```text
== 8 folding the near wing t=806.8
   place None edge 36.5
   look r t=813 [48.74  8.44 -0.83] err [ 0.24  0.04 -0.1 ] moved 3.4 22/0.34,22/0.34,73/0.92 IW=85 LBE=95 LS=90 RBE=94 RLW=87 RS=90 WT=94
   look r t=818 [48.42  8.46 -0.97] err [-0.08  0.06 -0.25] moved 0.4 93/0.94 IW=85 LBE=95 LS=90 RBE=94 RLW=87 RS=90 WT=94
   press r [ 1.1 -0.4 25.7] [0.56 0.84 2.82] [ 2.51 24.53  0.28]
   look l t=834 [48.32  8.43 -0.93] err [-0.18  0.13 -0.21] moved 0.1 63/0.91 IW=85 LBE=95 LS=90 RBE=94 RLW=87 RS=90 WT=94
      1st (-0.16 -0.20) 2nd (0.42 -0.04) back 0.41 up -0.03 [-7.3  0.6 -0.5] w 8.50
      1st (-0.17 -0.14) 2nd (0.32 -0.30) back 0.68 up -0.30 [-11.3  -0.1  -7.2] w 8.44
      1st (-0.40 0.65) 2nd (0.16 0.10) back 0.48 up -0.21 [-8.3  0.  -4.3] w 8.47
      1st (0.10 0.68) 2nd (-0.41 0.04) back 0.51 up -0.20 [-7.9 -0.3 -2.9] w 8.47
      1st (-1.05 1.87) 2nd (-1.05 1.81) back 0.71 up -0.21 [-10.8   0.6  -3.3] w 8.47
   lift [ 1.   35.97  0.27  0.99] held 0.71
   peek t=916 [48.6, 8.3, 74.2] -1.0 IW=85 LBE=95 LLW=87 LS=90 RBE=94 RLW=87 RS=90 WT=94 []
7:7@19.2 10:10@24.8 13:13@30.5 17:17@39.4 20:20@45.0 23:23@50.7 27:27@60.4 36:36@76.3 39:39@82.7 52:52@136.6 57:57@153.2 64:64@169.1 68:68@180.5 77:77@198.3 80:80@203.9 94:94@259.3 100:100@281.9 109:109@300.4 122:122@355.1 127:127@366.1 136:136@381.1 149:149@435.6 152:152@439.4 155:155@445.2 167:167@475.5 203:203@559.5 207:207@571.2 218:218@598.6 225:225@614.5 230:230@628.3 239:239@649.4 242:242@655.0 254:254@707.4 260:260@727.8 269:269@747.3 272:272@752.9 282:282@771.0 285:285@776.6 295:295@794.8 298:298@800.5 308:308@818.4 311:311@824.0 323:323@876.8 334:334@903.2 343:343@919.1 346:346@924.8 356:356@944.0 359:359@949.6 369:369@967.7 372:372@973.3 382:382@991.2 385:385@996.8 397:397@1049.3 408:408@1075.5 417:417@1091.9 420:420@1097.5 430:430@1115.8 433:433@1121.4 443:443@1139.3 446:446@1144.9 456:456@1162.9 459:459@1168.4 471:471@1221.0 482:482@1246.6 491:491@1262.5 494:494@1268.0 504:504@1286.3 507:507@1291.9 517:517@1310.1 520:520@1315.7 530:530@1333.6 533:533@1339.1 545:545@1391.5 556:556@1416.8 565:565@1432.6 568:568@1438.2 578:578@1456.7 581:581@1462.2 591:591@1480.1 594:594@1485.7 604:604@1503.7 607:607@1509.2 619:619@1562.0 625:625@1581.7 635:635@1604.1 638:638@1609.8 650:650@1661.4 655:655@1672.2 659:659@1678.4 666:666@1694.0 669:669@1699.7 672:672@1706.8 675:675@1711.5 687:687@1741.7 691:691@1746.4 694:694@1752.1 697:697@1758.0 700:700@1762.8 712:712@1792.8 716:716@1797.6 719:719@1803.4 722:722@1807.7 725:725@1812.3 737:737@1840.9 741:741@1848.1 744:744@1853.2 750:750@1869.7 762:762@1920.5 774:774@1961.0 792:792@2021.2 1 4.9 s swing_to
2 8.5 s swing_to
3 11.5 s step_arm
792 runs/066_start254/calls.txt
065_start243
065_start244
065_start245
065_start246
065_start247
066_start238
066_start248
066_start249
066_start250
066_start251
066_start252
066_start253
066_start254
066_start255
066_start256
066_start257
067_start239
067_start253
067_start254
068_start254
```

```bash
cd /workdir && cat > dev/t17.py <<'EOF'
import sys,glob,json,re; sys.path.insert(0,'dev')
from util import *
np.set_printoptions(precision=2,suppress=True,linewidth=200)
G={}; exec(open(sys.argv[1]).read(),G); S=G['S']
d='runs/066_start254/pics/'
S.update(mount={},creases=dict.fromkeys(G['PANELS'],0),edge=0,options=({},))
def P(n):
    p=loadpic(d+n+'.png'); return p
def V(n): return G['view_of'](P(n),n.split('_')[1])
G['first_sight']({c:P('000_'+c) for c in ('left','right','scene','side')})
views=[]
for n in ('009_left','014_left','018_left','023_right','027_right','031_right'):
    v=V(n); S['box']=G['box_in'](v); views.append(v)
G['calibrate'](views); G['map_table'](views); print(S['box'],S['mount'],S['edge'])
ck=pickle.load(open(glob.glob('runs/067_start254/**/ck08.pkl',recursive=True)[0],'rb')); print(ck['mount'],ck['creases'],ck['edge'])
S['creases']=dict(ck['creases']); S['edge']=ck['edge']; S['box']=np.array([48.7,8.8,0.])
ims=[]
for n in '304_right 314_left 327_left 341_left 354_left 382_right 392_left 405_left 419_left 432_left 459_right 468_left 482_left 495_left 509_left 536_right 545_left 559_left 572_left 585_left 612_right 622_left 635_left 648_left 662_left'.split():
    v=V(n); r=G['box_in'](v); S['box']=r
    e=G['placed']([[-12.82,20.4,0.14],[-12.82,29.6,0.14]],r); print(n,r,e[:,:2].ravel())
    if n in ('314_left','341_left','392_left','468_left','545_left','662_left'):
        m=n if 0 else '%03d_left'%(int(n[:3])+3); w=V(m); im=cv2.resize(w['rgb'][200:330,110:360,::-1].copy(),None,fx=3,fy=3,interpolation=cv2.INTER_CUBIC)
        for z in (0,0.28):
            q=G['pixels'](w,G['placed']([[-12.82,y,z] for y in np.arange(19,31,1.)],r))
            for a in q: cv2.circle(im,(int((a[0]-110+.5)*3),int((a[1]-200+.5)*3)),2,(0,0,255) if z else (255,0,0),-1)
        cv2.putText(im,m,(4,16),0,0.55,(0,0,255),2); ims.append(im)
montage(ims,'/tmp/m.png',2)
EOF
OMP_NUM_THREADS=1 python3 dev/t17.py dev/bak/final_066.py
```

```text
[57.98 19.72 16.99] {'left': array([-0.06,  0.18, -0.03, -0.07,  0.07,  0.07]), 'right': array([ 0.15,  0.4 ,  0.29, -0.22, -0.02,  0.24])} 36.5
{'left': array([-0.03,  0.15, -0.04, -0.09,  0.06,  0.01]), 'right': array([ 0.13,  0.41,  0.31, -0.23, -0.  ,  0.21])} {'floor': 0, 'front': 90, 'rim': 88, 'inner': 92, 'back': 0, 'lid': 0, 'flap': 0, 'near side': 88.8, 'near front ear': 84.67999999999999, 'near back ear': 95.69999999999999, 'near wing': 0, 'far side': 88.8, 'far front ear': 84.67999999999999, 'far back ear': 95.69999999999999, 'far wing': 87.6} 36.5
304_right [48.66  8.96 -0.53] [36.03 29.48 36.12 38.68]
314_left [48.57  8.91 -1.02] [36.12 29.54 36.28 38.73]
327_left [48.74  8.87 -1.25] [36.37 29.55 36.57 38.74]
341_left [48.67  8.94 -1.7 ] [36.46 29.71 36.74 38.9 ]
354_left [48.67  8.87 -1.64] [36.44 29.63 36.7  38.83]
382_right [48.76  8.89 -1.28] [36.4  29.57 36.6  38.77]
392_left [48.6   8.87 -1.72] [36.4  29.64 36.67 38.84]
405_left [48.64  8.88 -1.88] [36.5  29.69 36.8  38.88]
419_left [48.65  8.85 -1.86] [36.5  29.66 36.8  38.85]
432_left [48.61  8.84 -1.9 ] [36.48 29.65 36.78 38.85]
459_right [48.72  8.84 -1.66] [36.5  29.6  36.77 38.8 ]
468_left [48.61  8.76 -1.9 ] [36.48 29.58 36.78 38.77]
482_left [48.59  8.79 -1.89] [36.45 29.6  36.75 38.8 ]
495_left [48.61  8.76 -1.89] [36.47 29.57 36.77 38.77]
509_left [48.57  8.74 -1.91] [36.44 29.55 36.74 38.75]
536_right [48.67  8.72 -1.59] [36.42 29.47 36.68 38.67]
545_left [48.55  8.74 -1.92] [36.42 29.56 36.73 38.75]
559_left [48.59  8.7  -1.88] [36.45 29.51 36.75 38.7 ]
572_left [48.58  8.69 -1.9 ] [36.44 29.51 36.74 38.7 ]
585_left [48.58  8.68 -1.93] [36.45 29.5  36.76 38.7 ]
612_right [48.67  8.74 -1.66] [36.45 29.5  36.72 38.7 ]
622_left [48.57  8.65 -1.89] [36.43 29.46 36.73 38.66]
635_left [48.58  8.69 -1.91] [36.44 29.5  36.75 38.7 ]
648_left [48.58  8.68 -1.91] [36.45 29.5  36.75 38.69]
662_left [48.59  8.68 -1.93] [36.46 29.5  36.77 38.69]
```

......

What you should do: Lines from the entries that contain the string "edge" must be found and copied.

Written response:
   place None edge 36.5
S.update(mount={},creases=dict.fromkeys(G['PANELS'],0),edge=0,options=({},))
G['calibrate'](views); G['map_table'](views); print(S['box'],S['mount'],S['edge'])
ck=pickle.load(open(glob.glob('runs/067_start254/**/ck08.pkl',recursive=True)[0],'rb')); print(ck['mount'],ck['creases'],ck['edge'])
S['creases']=dict(ck['creases']); S['edge']=ck['edge']; S['box']=np.array([48.7,8.8,0.])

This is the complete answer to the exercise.